Questions: Equivalence of CFGs and Pushdown Automata
5 questions to test your understanding
Score: 0 / 5
Question 1 Multiple Choice
You want to prove that the language of well-formed HTML tags is context-free. You find a clean CFG that generates it, but constructing a PDA seems complicated. What does the CFG-PDA equivalence theorem allow you to conclude?
AYou must construct both a CFG and a PDA — one alone is insufficient proof
BThe CFG alone is sufficient proof — the equivalence theorem guarantees a PDA exists even if you don't build one
CA CFG can only prove a language is regular; PDAs are required for context-free proofs
DYou should use the pumping lemma instead, since direct constructions are not rigorous proofs
The equivalence theorem states that CFGs and PDAs describe exactly the same class of languages. So if you have a CFG, you are guaranteed an equivalent PDA exists — and vice versa. Either construction is sufficient to prove a language is context-free. The power of the theorem is precisely this flexibility: choose whichever formalism makes your proof easier.

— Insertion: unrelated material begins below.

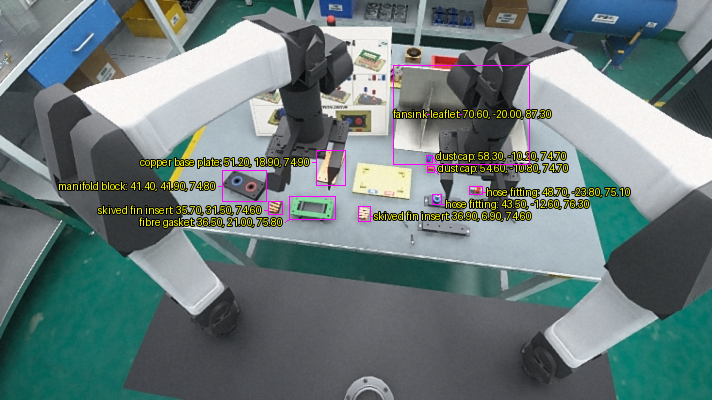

Question 2 Multiple Choice
Which statement best captures what the CFG-PDA equivalence theorem establishes?
APDAs are strictly more powerful than CFGs because they have memory (the stack) that CFGs lack
BCFGs are more powerful for language specification; PDAs are more powerful for recognition — they complement each other
CCFGs and PDAs are equally expressive: the context-free languages are exactly the languages recognizable by PDAs
DPDAs can recognize all context-free languages, but CFGs can only generate a subset of them
The theorem establishes full equivalence — not complementarity or a power hierarchy. Every CFL can be generated by some CFG, and every CFL can be recognized by some PDA, and the two sets are identical. The CFG has no 'stack' in the traditional sense, but its recursive production rules achieve the same expressive power. Thinking of PDAs as 'stronger because they have memory' is the classic misconception the theorem refutes.
Question 3 True / False
The CFG-to-PDA construction is more complex than the PDA-to-CFG construction.
TTrue
FFalse
Answer: False
The CFG→PDA direction is the more intuitive one: the PDA simulates a leftmost derivation by pushing nonterminals and replacing them with production rule right-hand sides. The PDA→CFG direction is more mechanically involved, constructing nonterminals A_{pq} for each pair of states (p, q) and encoding transitions as production rules. The resulting grammar is often large and unwieldy, but proving its existence is what completes the equivalence.
Question 4 True / False
If a language can be recognized by a pushdown automaton, then some context-free grammar generates exactly that language.
TTrue
FFalse
Answer: True
This is the PDA→CFG direction of the equivalence theorem. For every PDA, there is an equivalent CFG that generates the same language. The construction creates nonterminals for each pair of states representing 'strings that move the PDA from state p to state q while returning the stack to its original height,' and production rules encode the transitions. The grammar may be large, but its existence proves the equivalence.
Question 5 Short Answer
Explain the key idea behind the CFG-to-PDA construction: what is the PDA doing with its stack, and how does this simulate the grammar?
Think about your answer, then reveal below.
Model answer: The PDA simulates a leftmost derivation of the CFG. It begins by pushing the start symbol onto the stack. At each step: if the top of the stack is a nonterminal, the PDA nondeterministically replaces it with the right-hand side of one of that nonterminal's production rules (pushing the symbols in reverse order so the leftmost symbol ends up on top). If the top is a terminal matching the next input character, the PDA pops it and advances. The PDA accepts when the stack is empty and all input is consumed — meaning it successfully derived the input string from the start symbol.
The stack tracks 'what remains to be derived.' At every point in the computation, the stack contains the suffix of a sentential form — the part of the derivation not yet matched against input. Nondeterminism is key: the PDA guesses which production rule to apply at each step, so there exists a computation path that accepts if and only if the input string is in the language.